Julián la levantó como si fuera un pañuelo de seda, y la llevó hasta el sofá. La dejó recostada, con las piernas abiertas, y se subió encima de ella, sin perder el contacto. Su pija, ya dura, rozó su concha, y ella arqueó la espalda, buscando más. Pero él no la penetró. Se quedó allí, presionando su sexo contra el suyo, con un movimiento lento, casi imperceptible, mientras le besaba los pechos, uno por uno, con la boca y la lengua.
Matías se quitó los pantalones. Se acercó por detrás, y le pasó las manos por los costados, hasta que sus dedos encontraron el rastro de humedad en el trasero de Lucía. La acarició, despacio, hasta que ella gimió, y él supo que estaba lista.
—Vos querés que te garche por atrás, ¿no? —preguntó, con la voz ronca, mientras le rozaba el ano con la punta de un dedo.
Ella asintió, sin palabras. Solo cerró los ojos, y se dejó caer hacia atrás, sobre su cuerpo.
Julián se movió, y la penetró con una lentitud que parecía eterna. Ella soltó un gemido largo, profundo, como si estuviera liberando algo que llevaba años guardado. Matías, entonces, se deslizó entre sus piernas, y le introdujo un dedo en el culo, mientras con la otra mano le acariciaba la pija de Julián, que ya se hundía en ella hasta la raíz.
El ritmo fue creciendo, lento al principio, como una marea que se lleva la arena. Julián se movía con suaves embestidas, mientras Matías la besaba en el cuello, le mordía el hombro, le chupaba la oreja. Lucía gritó, no de dolor, sino de placer, de algo que no había sentido así, nunca. No era solo sexo. Era como si tres cuerpos se estuvieran reconociendo, como si cada uno fuera un pedazo del otro, y ahora, juntos, se estuvieran completando.

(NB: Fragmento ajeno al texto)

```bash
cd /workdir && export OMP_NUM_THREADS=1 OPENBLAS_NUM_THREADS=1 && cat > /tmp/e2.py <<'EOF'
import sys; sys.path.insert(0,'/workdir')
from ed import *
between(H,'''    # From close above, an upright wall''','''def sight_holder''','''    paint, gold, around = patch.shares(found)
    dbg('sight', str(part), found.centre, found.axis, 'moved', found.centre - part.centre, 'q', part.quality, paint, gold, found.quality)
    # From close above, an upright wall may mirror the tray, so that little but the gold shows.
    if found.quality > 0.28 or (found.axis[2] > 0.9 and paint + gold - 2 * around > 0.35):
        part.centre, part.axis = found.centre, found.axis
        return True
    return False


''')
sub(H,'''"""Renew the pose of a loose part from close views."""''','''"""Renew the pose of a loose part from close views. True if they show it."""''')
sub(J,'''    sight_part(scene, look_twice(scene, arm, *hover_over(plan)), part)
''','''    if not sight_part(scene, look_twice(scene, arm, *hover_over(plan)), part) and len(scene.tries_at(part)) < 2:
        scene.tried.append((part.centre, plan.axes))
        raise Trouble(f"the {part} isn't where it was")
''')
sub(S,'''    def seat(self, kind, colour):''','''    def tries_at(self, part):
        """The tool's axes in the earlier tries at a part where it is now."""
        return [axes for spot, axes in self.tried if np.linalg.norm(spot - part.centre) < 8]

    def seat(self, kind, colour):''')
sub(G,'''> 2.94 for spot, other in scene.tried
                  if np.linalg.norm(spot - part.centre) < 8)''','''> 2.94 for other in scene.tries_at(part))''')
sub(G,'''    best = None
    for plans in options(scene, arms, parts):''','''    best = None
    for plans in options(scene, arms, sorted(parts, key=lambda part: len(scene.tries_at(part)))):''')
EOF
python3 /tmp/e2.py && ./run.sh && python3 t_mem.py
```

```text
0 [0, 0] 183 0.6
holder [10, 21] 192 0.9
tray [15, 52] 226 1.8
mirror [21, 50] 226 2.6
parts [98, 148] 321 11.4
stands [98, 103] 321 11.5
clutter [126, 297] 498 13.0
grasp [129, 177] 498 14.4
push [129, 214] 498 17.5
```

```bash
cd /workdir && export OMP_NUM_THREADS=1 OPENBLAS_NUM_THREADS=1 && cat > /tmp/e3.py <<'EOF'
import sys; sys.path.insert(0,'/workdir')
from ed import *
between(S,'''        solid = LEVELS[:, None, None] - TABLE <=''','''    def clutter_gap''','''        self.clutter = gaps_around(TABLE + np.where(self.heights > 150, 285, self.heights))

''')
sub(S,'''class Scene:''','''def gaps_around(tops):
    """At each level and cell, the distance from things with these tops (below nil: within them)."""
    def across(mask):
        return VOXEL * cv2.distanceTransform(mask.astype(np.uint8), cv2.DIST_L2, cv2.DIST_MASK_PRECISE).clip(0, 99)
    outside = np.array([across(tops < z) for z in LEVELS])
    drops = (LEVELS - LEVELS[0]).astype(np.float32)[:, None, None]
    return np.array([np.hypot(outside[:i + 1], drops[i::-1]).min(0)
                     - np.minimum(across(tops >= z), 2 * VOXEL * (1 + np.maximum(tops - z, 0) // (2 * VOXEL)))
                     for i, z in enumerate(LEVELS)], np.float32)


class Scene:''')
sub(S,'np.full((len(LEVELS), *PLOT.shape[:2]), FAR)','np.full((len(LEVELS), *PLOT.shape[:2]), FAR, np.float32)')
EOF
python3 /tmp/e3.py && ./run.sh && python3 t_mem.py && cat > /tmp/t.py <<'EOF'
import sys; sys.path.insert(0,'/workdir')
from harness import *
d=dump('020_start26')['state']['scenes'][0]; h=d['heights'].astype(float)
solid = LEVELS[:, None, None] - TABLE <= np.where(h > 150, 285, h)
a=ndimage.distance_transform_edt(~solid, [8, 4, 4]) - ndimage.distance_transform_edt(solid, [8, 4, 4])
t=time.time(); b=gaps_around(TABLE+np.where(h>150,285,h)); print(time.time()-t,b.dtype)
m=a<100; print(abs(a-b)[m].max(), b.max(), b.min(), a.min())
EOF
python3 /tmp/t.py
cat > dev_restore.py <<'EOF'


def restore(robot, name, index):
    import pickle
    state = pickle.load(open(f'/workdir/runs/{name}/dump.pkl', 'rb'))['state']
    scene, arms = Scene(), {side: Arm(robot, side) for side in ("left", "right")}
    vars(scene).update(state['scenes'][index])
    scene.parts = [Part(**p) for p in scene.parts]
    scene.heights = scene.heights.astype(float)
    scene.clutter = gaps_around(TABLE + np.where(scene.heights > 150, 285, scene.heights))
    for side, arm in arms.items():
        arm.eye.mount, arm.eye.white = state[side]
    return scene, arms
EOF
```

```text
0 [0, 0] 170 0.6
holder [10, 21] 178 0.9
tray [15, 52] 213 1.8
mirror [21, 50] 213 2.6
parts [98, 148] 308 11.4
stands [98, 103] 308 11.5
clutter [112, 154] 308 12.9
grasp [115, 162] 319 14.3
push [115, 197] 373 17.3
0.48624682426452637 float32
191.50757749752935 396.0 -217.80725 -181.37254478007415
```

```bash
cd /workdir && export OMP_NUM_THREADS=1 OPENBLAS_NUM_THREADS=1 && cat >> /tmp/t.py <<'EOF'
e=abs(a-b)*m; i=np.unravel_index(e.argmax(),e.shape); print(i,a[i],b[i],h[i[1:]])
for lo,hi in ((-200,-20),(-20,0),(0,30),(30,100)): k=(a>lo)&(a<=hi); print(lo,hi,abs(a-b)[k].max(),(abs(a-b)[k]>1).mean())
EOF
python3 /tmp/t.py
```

—Sí, sí, así —murmuró ella, con los ojos cerrados, las manos agarrando el respaldo del sofá, los pies arqueados.
Julián se inclinó más, y la penetró más hondo. Matías le metió otro dedo en el culo, y la acarició con su pija, que ya estaba mojada con la humedad de ella. Lucía se deshizo en un gemido que se volvió llanto, y luego, sin que nadie lo esperara, se corrió. Su cuerpo se contrajo, tembló, y su concha se cerró alrededor de la pija de Julián como una boca que no quería soltar.
Matías no tardó. Se corrió en su culo, caliente, espeso, con un suspiro que se perdió en el ruido de la lluvia. Julián, un segundo después, se corrió dentro de ella, con un grito ahogado, como si estuviera diciendo algo que nadie más podía oír.
Quedaron así, entrelazados, sin moverse. La lluvia seguía golpeando las ventanas. El fuego se había apagado casi por completo. Pero el calor, el de sus cuerpos, seguía vivo.
Lucía abrió los ojos. Miró a Matías, luego a Julián. Les sonrió, sin palabras.
—¿Vamos a hacerlo otra vez? —preguntó, con la voz ronca, pero con los ojos brillantes.
Los dos asintieron, sin dudar.
Y la noche, entonces, se volvió más larga.